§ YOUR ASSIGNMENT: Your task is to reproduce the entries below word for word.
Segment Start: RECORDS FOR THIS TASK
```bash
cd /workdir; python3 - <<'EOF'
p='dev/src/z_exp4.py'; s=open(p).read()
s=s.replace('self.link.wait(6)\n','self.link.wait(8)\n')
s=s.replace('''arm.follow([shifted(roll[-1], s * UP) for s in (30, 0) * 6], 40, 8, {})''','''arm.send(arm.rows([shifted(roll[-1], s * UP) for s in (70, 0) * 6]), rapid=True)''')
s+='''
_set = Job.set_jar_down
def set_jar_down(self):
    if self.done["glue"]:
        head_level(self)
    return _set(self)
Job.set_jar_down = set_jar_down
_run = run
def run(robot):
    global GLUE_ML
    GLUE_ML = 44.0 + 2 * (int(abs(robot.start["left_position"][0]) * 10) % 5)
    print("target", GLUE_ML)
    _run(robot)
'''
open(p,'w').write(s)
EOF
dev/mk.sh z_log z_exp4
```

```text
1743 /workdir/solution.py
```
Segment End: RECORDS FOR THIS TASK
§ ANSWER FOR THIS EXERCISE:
```bash
cd /workdir; python3 - <<'EOF'
p='dev/src/z_exp4.py'; s=open(p).read()
s=s.replace('self.link.wait(6)\n','self.link.wait(8)\n')
s=s.replace('''arm.follow([shifted(roll[-1], s * UP) for s in (30, 0) * 6], 40, 8, {})''','''arm.send(arm.rows([shifted(roll[-1], s * UP) for s in (70, 0) * 6]), rapid=True)''')
s+='''
_set = Job.set_jar_down
def set_jar_down(self):
    if self.done["glue"]:
        head_level(self)
    return _set(self)
Job.set_jar_down = set_jar_down
_run = run
def run(robot):
    global GLUE_ML
    GLUE_ML = 44.0 + 2 * (int(abs(robot.start["left_position"][0]) * 10) % 5)
    print("target", GLUE_ML)
    _run(robot)
'''
open(p,'w').write(s)
EOF
dev/mk.sh z_log z_exp4
```

```text
1743 /workdir/solution.py
```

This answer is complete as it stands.